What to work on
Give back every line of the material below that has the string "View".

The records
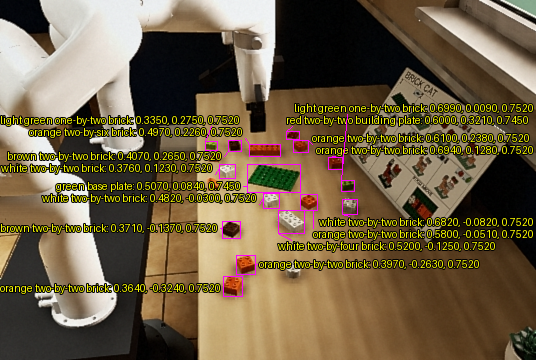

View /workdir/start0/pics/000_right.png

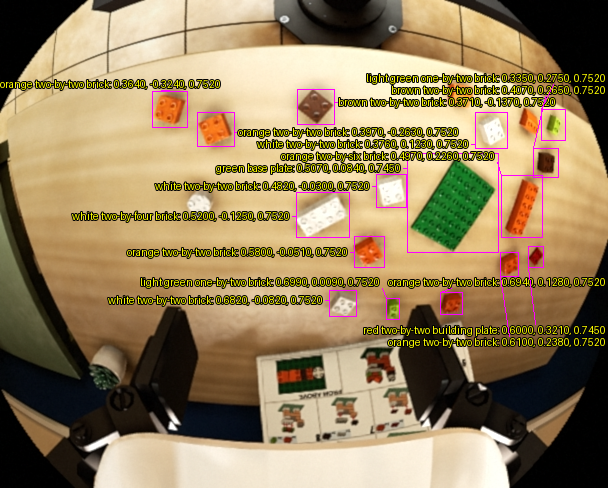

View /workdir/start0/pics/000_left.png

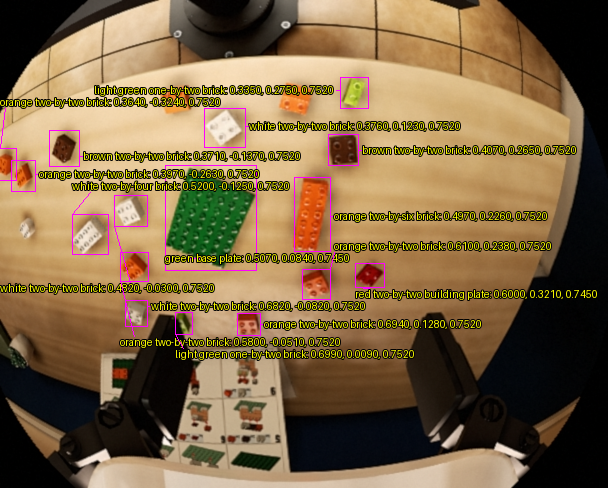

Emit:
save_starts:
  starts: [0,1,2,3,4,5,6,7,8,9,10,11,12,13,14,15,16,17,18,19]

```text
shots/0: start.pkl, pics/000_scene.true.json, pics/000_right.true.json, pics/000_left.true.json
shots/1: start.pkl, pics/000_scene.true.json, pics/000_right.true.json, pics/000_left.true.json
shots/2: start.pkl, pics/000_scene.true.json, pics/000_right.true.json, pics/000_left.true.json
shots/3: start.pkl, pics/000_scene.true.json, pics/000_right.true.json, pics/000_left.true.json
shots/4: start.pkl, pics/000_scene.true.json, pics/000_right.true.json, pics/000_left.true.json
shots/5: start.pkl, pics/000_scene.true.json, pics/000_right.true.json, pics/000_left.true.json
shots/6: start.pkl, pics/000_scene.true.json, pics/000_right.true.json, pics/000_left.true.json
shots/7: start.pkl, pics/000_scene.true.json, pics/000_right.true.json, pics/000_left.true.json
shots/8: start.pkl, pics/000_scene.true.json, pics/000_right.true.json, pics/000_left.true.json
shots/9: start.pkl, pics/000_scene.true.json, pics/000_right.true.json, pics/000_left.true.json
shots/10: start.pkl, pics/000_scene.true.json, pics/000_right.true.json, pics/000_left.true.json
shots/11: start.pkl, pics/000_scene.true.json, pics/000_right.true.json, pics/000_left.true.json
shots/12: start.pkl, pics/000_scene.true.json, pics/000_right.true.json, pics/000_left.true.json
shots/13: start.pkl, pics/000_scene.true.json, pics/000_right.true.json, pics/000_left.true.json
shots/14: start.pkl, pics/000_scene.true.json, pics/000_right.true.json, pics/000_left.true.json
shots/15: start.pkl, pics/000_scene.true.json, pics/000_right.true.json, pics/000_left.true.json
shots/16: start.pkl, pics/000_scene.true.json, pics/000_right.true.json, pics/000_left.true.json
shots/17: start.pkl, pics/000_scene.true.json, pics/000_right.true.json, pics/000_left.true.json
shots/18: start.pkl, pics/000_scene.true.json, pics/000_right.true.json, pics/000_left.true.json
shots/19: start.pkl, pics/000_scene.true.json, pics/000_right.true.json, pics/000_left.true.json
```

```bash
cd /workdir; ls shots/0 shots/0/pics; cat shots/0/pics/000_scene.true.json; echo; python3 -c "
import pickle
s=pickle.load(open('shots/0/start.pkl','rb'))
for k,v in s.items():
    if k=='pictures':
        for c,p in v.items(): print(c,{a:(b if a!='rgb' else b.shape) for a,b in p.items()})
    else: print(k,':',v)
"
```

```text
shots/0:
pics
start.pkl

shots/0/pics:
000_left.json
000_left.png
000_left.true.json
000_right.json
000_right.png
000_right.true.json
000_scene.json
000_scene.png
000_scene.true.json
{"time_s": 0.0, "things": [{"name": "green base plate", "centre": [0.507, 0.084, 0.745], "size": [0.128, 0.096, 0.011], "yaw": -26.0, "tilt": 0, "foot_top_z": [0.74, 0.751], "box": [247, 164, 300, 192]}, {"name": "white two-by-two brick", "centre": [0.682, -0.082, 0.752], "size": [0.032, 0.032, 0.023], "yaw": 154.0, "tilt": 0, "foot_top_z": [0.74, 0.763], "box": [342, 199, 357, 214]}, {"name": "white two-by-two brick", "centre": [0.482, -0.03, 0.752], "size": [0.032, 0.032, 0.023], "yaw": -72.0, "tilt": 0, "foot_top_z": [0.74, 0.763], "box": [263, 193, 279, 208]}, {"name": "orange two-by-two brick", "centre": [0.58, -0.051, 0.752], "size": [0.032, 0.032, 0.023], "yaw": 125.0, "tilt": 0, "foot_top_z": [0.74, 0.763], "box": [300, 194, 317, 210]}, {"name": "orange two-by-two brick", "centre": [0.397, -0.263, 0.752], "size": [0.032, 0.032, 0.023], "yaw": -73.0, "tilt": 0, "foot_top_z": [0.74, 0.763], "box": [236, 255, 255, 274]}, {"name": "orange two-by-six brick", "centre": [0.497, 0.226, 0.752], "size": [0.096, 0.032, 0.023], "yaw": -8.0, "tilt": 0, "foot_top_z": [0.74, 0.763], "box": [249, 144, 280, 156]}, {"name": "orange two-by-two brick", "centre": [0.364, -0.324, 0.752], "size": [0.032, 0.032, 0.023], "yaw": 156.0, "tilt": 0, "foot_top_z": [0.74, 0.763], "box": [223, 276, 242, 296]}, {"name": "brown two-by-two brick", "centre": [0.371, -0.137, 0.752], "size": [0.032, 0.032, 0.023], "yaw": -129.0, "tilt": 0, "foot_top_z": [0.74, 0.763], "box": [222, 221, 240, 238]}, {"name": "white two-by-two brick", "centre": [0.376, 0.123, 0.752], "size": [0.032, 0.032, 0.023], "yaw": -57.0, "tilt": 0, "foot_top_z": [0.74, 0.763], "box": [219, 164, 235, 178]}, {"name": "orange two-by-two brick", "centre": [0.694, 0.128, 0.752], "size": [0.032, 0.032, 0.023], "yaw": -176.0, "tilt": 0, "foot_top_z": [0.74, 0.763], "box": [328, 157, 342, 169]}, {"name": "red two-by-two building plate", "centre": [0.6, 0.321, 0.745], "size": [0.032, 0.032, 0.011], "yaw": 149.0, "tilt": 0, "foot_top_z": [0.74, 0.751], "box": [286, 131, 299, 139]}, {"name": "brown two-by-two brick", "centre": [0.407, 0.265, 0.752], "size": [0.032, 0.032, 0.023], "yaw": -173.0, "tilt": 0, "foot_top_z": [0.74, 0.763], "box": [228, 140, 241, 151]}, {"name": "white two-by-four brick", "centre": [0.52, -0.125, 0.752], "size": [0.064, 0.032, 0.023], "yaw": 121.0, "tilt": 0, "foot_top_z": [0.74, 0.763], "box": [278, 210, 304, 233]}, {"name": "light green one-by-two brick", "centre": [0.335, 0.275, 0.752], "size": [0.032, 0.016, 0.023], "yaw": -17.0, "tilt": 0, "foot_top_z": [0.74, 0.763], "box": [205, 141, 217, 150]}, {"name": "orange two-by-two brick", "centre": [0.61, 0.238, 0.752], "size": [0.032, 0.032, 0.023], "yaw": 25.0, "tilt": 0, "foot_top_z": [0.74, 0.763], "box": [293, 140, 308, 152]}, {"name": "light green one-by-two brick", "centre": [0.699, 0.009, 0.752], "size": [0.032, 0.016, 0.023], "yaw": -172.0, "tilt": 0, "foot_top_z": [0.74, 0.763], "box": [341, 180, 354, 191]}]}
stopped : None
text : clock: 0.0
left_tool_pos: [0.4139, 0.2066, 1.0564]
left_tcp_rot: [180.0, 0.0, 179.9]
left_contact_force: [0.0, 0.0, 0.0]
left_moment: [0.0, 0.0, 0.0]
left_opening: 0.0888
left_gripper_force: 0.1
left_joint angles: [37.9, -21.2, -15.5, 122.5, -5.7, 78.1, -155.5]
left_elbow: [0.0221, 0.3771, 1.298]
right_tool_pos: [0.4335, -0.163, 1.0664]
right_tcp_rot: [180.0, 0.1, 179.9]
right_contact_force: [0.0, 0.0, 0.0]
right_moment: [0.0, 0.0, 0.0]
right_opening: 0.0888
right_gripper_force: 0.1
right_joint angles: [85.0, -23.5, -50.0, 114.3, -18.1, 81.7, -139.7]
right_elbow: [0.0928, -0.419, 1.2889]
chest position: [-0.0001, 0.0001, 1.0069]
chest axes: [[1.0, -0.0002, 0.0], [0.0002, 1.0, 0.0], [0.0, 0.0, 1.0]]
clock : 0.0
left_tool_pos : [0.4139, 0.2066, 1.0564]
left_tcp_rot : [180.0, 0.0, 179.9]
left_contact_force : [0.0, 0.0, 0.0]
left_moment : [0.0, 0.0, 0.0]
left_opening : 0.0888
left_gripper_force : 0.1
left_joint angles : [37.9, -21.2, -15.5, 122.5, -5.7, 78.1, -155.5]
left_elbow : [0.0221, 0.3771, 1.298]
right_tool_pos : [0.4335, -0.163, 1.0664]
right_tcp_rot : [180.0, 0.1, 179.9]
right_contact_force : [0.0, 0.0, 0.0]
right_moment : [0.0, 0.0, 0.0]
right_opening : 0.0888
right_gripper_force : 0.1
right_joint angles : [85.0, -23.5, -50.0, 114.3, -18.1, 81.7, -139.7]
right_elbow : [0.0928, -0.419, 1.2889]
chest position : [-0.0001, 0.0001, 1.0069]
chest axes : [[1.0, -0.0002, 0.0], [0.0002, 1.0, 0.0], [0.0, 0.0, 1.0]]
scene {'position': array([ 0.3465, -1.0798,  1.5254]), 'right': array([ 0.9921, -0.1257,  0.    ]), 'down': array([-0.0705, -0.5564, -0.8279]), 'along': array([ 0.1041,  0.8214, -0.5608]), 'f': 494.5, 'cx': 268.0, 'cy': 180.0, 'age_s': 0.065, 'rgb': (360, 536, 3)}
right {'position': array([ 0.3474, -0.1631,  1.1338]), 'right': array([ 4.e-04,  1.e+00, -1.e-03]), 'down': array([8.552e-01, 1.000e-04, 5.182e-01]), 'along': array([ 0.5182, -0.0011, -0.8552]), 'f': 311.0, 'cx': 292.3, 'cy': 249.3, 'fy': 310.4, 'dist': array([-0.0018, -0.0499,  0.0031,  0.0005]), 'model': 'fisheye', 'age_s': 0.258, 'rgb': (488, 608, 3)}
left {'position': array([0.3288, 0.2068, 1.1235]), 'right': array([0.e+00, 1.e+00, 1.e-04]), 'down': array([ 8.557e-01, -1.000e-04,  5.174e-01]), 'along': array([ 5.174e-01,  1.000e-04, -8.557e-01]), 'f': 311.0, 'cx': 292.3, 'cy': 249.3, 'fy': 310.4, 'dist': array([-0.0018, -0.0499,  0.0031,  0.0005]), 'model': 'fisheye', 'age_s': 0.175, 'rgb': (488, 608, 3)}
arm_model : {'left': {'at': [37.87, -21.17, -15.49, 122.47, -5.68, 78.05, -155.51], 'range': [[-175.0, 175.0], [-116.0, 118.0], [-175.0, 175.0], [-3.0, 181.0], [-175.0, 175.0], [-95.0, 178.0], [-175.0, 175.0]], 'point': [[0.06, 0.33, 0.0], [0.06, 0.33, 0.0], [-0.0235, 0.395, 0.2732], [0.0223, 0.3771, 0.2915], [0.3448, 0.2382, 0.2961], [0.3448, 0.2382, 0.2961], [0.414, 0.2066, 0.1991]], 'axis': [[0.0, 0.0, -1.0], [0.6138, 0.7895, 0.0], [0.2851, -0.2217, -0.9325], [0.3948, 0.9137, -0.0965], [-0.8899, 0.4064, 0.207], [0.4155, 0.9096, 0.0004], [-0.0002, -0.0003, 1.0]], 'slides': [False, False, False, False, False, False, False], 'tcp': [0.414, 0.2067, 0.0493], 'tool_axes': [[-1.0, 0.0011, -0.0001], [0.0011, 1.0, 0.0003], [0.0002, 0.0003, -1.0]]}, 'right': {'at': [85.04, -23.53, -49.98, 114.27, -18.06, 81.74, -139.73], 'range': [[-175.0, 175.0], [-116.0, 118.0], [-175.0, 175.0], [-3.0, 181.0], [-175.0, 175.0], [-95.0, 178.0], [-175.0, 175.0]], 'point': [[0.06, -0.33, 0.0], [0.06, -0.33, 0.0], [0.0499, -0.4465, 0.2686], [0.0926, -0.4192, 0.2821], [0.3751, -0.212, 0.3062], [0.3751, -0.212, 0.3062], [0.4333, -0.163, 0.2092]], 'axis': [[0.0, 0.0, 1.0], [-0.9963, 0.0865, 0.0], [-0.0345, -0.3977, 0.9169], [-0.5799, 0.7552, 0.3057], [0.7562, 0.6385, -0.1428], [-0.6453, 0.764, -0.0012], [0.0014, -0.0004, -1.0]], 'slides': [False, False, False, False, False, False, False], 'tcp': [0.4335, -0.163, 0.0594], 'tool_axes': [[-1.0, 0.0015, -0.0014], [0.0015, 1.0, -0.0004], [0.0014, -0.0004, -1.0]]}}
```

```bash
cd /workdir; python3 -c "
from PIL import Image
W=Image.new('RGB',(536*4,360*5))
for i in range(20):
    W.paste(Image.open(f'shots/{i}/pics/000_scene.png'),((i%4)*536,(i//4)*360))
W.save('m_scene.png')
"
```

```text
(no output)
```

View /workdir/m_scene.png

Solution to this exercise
View /workdir/start0/pics/000_right.png
View /workdir/start0/pics/000_left.png
View /workdir/m_scene.png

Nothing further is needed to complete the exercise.